Rescission on the grounds of gross disparity
Under art. 621(49), a party may rescind the contract to which it is a party if it proves that, at the time of conclusion, the value of the consideration to be received was less than half the value of that to be given. This rule was already provided in the former Compilation of Catalan Civil Law but, unlike now with Book VI, this remedy was only available in sales and purchases of real property
Particularities in the sale and purchase of real property: third-party financing
Book VI allows the buyer of real property to withdraw (resile) from the contract where, having financing by a credit institution been provided for, documentary proof is provided of the refusal of such institution to grant the financing.

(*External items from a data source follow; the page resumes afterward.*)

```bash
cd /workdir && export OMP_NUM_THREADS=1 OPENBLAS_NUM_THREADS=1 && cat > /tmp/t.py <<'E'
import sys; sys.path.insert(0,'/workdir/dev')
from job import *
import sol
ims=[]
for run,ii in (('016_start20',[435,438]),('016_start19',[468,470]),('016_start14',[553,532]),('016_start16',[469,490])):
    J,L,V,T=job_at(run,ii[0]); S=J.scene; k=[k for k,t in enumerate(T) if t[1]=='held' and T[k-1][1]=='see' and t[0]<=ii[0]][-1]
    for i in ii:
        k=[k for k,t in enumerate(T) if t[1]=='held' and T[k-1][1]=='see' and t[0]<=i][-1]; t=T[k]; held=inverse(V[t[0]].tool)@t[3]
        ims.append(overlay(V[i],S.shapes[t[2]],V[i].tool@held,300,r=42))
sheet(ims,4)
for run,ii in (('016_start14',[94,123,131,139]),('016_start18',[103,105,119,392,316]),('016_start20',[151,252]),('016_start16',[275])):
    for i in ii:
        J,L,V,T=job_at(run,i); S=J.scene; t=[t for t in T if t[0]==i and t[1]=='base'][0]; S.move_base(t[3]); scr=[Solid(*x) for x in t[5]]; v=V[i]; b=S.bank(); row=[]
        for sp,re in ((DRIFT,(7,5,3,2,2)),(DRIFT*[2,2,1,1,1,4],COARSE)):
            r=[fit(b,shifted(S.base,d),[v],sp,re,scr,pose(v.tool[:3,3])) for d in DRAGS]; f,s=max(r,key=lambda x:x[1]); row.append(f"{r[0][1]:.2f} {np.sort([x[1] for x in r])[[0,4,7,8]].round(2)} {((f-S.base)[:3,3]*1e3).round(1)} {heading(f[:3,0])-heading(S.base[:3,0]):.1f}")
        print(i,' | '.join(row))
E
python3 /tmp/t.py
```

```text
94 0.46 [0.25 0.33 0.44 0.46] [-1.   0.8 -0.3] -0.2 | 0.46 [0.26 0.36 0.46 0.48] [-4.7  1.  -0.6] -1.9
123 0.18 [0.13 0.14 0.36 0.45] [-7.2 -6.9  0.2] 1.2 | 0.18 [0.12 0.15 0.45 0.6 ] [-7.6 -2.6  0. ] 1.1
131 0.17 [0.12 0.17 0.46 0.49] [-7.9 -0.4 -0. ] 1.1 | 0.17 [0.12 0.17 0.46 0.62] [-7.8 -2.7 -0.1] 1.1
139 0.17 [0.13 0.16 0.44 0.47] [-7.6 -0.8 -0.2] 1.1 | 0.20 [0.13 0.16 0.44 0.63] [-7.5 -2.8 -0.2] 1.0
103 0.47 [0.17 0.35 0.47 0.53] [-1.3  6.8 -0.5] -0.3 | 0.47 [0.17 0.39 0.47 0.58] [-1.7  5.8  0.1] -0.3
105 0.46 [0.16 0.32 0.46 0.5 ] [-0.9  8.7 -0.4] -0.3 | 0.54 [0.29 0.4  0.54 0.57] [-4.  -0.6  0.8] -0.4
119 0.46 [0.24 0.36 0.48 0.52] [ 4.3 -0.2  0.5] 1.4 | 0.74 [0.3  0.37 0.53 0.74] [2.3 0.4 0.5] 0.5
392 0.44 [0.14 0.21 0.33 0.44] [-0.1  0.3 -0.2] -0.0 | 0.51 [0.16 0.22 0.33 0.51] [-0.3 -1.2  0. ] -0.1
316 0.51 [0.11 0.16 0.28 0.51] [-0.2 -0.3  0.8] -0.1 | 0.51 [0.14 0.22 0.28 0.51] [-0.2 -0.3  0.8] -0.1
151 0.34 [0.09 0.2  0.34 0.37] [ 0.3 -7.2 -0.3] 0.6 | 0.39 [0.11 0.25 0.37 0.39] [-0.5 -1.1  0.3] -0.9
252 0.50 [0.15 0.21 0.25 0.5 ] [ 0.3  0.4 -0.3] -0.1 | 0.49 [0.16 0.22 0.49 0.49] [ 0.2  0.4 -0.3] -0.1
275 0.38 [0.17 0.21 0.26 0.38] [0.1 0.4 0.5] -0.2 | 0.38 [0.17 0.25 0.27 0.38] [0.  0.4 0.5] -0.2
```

Sales with an option to repurchase
Art. 621(55) regulates sales with an option to repurchase (pactum de retrovendendo), already provided for in the Compilation. This device is interesting given that it allows, among other things, putting up as collateral property that is subject to an option to repurchase, which is often not allowed in national civil law by reason of the ‘forfeiture proviso’ (pactum commissorium) prohibition under art. 1859 of the Spanish Civil Code.
Such repurchase must be exercised in accordance with the provisions of arts. 568(28) to 568(32), which are added to Book V of the Catalan Civil Code through the final fifth provision of Act 3/2017, which regulate matters such as the maximum duration of the right to repurchase or the amounts that the original seller must pay to the current owner of the encumbered thing (res).
Plurality of agents
Taking a route at odds with that taken by the Spanish Civil Code (art. 1722), art. 622(29) of Book VI sets forth the joint and several liability of agents (mandatories) when they have acted collectively.
Enforcement of liens
Until now, in the enforcement of a lien by means of a public sale of property, a second auction had to be called if the first one failed. With the approval of Act 3/2017, the lien holder (lienor) can make his own the retained property directly after the first auction if it fails. To do so, the lienor must issue a receipt of satisfaction of the entire claim and assume all expenses of the enforcement procedure, so that the lienee will be completely released from debt. This change is introduced by the fifth final provision, which amends, among others, art. 569(7) of Book V.
Mortgagee's assignment of the debt secured by mortgage
The fifth final provision also amends art. 569(28) of Book V concerning obligations secured by mortgage and the assignment of the mortgage debt. According to the new rule, it will be a requirement for entitlement of the mortgage debt assignee that the assignor notifies in a verifiable manner the mortgage debtor and, if applicable, the registered owner of the mortgaged property of the price agreed for the assignment or the value given to the assigned receivable and the essential terms of the assignment. In addition, a waiver of notice by the debtor will be void.